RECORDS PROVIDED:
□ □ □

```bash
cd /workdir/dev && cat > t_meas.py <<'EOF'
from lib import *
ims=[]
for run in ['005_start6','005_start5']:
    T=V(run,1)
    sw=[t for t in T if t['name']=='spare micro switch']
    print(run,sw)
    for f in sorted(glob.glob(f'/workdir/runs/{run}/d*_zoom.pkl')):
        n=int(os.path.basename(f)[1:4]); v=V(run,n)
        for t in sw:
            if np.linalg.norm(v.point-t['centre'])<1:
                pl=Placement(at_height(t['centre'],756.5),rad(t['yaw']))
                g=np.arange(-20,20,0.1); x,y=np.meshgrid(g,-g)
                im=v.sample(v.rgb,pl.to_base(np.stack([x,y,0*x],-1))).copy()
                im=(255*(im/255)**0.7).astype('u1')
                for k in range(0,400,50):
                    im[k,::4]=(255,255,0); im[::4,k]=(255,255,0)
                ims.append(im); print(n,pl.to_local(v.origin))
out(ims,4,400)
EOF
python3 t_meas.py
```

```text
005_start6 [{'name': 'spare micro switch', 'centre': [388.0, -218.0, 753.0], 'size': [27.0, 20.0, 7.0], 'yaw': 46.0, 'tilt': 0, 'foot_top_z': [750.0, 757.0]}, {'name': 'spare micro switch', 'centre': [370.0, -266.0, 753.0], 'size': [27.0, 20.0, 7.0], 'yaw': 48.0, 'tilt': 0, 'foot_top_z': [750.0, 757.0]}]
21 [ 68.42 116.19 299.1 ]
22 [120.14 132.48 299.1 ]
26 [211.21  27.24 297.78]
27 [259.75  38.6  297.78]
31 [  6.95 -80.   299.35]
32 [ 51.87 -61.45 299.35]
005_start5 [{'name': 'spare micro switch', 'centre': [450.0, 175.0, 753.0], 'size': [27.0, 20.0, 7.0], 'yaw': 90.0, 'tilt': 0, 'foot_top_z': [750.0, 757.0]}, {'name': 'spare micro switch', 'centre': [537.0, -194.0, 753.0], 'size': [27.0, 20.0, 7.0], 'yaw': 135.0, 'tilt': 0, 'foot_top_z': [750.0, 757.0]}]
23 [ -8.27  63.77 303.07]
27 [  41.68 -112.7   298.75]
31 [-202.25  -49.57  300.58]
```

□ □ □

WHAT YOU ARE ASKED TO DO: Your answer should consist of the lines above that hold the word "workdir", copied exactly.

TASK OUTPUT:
cd /workdir/dev && cat > t_meas.py <<'EOF'
    for f in sorted(glob.glob(f'/workdir/runs/{run}/d*_zoom.pkl')):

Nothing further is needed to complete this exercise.